Harrison Dillard, Buffalo Soldier And Olympic Gold Medalist, Dies At 96

Cleveland native and Olympic hero, Harrison Dillard, died on Friday afternoon. He was 96. 

Dillard grew up in Cleveland – like many young boys of the day –  idolizing larger-than-life African American sports stars, including Olympic sprinter Jesse Owens.

But Owens was more than a sports hero to Dillard. He was a neighbor who had preceded Dillard at East Tech High School, and at age 13, Dillard dreamed of emulating Owens, on the track and as a role model.

Focused on that target, Dillard set track records, won state titles in high school, and eventually won NCAA and 14 Amateur Athletic Union 120-yard and 220-yard hurdles races. He finished first in 82 consecutive hurdles races, a record that stood for more than 30 years and included matching two world records.

A Hero on the Battlefield

But between wins in track and field, his collegiate career was interrupted when he was drafted into the Army during World War II, serving in the famed all-black 92nd Infantry Division, also known as the Buffalo Soldiers.

In 2004, he spoke with ideastream's Dee Perry about what he gained in the military. "It was an enlightening and rewarding experience in many ways in many aspects," he said, adding, "the war itself changed all of our lives."

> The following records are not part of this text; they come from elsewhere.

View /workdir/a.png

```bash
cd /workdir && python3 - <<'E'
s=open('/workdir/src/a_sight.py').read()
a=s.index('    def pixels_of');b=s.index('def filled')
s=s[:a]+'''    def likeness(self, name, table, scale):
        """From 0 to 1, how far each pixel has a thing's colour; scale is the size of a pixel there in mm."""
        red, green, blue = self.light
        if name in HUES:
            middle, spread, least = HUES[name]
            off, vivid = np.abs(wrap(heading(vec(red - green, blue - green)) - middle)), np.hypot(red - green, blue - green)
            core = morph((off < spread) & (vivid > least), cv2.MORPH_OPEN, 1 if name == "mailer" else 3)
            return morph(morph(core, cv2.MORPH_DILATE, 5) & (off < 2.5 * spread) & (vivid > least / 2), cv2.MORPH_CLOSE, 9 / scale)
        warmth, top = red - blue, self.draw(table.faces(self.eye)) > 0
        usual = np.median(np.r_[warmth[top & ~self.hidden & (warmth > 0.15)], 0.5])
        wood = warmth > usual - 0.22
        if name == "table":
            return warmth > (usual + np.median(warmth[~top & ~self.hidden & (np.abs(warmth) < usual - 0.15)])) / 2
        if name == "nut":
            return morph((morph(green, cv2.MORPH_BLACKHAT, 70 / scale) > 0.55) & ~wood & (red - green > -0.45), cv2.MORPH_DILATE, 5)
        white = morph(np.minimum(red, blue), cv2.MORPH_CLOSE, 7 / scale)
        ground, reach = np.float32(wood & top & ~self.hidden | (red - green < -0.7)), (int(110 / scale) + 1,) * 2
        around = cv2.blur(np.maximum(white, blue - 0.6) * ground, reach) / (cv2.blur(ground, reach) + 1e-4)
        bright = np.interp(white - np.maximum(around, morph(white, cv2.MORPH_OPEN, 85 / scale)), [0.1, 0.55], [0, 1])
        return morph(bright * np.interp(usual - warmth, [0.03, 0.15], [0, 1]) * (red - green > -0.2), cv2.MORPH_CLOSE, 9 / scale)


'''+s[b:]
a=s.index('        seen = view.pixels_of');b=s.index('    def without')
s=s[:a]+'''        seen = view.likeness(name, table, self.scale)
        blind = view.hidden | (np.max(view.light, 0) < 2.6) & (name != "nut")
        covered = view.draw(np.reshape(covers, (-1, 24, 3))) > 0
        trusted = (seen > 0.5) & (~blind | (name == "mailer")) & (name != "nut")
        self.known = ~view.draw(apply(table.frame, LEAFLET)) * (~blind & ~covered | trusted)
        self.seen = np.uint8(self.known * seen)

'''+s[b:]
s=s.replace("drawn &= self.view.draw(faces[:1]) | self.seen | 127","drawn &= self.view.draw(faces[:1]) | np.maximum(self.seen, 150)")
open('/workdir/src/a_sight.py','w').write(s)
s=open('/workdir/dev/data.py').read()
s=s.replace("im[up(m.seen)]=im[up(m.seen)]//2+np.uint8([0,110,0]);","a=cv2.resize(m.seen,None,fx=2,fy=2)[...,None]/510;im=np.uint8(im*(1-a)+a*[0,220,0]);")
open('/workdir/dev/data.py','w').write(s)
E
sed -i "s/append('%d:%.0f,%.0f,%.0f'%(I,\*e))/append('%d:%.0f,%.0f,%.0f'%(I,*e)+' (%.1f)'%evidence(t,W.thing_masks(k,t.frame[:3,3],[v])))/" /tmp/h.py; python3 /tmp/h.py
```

Dillard qualified as a sharpshooter and spent eight months slogging across Italy as the war wound down, seeing combat on several occasions. The 92nd is often credited with helping turn the tide in Italy.

Speaking with ideastream at his home in 2018, Dillard was, 70-plus years later, still coming to terms with the idea of being an American hero.

"In retrospect I guess, when you can put it into context, and think of the things that have happened, and what some people view as a hero, it makes a little more sense then. But when you’re going through it boy, all you want to do is get it over with, and get out of here," he said. 

From Baldwin-Wallace to Olympic Glory

Following the war, Dillard returned to Berea, Ohio. He chose not to attend Ohio State University, where his hero Owens had studied, deciding that the 140-mile distance was just too far from his beloved Cleveland.

He competed for a coach who’d befriended him at then Baldwin-Wallace College, now university. He became the first person in his family to attend college, eventually helping the track team there win the Ohio Athletic Conference championship, for the first time.

His fame came from what followed – going to the Olympic Games, representing the United States.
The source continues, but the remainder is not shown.